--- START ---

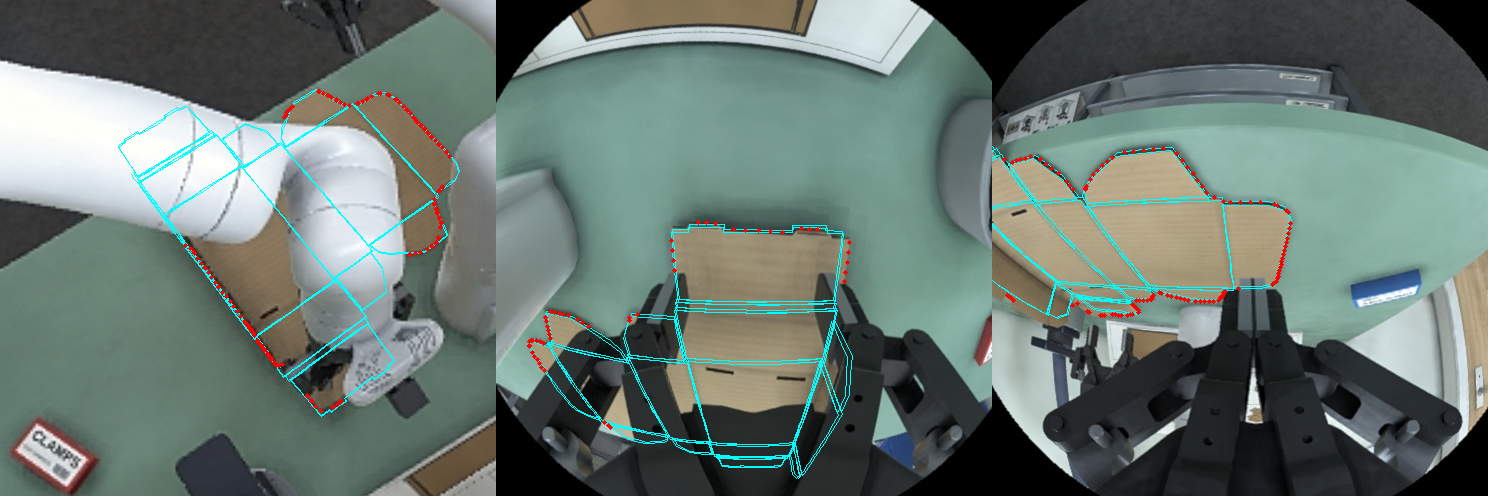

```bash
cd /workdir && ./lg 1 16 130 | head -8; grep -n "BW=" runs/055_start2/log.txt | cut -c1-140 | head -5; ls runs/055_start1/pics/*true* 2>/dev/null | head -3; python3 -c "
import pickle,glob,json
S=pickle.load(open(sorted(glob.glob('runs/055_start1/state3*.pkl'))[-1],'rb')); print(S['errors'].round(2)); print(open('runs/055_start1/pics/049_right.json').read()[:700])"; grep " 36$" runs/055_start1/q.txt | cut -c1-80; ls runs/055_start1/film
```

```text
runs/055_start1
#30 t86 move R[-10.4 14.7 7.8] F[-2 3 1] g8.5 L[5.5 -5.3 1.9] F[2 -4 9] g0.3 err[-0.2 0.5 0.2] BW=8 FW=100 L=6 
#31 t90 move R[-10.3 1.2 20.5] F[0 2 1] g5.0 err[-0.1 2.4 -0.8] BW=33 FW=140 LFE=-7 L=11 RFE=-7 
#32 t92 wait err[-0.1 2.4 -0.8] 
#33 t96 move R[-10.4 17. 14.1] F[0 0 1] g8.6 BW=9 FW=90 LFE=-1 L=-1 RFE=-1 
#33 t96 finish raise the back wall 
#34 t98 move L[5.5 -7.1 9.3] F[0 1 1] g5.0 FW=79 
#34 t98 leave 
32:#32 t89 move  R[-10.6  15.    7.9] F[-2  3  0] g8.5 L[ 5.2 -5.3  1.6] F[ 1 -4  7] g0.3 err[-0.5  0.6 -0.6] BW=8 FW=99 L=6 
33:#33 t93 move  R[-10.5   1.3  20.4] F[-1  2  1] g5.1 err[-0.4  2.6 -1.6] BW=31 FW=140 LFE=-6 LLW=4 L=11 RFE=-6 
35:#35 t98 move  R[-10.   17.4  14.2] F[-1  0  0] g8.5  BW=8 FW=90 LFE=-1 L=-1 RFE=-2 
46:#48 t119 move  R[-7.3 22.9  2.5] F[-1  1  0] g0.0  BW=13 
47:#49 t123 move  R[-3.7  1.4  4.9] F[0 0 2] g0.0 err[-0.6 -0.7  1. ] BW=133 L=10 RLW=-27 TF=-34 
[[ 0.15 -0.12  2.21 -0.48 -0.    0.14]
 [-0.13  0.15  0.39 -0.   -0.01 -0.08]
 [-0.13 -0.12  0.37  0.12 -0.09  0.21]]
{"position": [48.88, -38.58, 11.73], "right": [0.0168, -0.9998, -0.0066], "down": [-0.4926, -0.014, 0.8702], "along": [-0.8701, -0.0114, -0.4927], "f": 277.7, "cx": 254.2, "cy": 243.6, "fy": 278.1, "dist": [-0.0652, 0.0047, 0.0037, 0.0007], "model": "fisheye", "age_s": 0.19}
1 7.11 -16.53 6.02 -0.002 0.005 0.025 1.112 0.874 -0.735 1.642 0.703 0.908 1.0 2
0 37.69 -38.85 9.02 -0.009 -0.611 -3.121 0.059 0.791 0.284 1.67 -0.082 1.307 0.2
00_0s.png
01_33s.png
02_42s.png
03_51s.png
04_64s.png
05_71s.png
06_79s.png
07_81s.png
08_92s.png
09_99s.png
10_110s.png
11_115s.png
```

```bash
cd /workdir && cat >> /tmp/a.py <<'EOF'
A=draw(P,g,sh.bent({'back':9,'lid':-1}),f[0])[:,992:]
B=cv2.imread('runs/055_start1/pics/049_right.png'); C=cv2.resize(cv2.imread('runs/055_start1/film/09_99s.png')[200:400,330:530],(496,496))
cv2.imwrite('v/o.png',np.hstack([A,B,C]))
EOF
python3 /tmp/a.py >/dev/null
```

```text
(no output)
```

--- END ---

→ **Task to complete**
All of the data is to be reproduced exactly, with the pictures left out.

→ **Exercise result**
```bash
cd /workdir && ./lg 1 16 130 | head -8; grep -n "BW=" runs/055_start2/log.txt | cut -c1-140 | head -5; ls runs/055_start1/pics/*true* 2>/dev/null | head -3; python3 -c "
import pickle,glob,json
S=pickle.load(open(sorted(glob.glob('runs/055_start1/state3*.pkl'))[-1],'rb')); print(S['errors'].round(2)); print(open('runs/055_start1/pics/049_right.json').read()[:700])"; grep " 36$" runs/055_start1/q.txt | cut -c1-80; ls runs/055_start1/film
```

```text
runs/055_start1
#30 t86 move R[-10.4 14.7 7.8] F[-2 3 1] g8.5 L[5.5 -5.3 1.9] F[2 -4 9] g0.3 err[-0.2 0.5 0.2] BW=8 FW=100 L=6 
#31 t90 move R[-10.3 1.2 20.5] F[0 2 1] g5.0 err[-0.1 2.4 -0.8] BW=33 FW=140 LFE=-7 L=11 RFE=-7 
#32 t92 wait err[-0.1 2.4 -0.8] 
#33 t96 move R[-10.4 17. 14.1] F[0 0 1] g8.6 BW=9 FW=90 LFE=-1 L=-1 RFE=-1 
#33 t96 finish raise the back wall 
#34 t98 move L[5.5 -7.1 9.3] F[0 1 1] g5.0 FW=79 
#34 t98 leave 
32:#32 t89 move  R[-10.6  15.    7.9] F[-2  3  0] g8.5 L[ 5.2 -5.3  1.6] F[ 1 -4  7] g0.3 err[-0.5  0.6 -0.6] BW=8 FW=99 L=6 
33:#33 t93 move  R[-10.5   1.3  20.4] F[-1  2  1] g5.1 err[-0.4  2.6 -1.6] BW=31 FW=140 LFE=-6 LLW=4 L=11 RFE=-6 
35:#35 t98 move  R[-10.   17.4  14.2] F[-1  0  0] g8.5  BW=8 FW=90 LFE=-1 L=-1 RFE=-2 
46:#48 t119 move  R[-7.3 22.9  2.5] F[-1  1  0] g0.0  BW=13 
47:#49 t123 move  R[-3.7  1.4  4.9] F[0 0 2] g0.0 err[-0.6 -0.7  1. ] BW=133 L=10 RLW=-27 TF=-34 
[[ 0.15 -0.12  2.21 -0.48 -0.    0.14]
 [-0.13  0.15  0.39 -0.   -0.01 -0.08]
 [-0.13 -0.12  0.37  0.12 -0.09  0.21]]
{"position": [48.88, -38.58, 11.73], "right": [0.0168, -0.9998, -0.0066], "down": [-0.4926, -0.014, 0.8702], "along": [-0.8701, -0.0114, -0.4927], "f": 277.7, "cx": 254.2, "cy": 243.6, "fy": 278.1, "dist": [-0.0652, 0.0047, 0.0037, 0.0007], "model": "fisheye", "age_s": 0.19}
1 7.11 -16.53 6.02 -0.002 0.005 0.025 1.112 0.874 -0.735 1.642 0.703 0.908 1.0 2
0 37.69 -38.85 9.02 -0.009 -0.611 -3.121 0.059 0.791 0.284 1.67 -0.082 1.307 0.2
00_0s.png
01_33s.png
02_42s.png
03_51s.png
04_64s.png
05_71s.png
06_79s.png
07_81s.png
08_92s.png
09_99s.png
10_110s.png
11_115s.png
```

```bash
cd /workdir && cat >> /tmp/a.py <<'EOF'
A=draw(P,g,sh.bent({'back':9,'lid':-1}),f[0])[:,992:]
B=cv2.imread('runs/055_start1/pics/049_right.png'); C=cv2.resize(cv2.imread('runs/055_start1/film/09_99s.png')[200:400,330:530],(496,496))
cv2.imwrite('v/o.png',np.hstack([A,B,C]))
EOF
python3 /tmp/a.py >/dev/null
```

```text
(no output)
```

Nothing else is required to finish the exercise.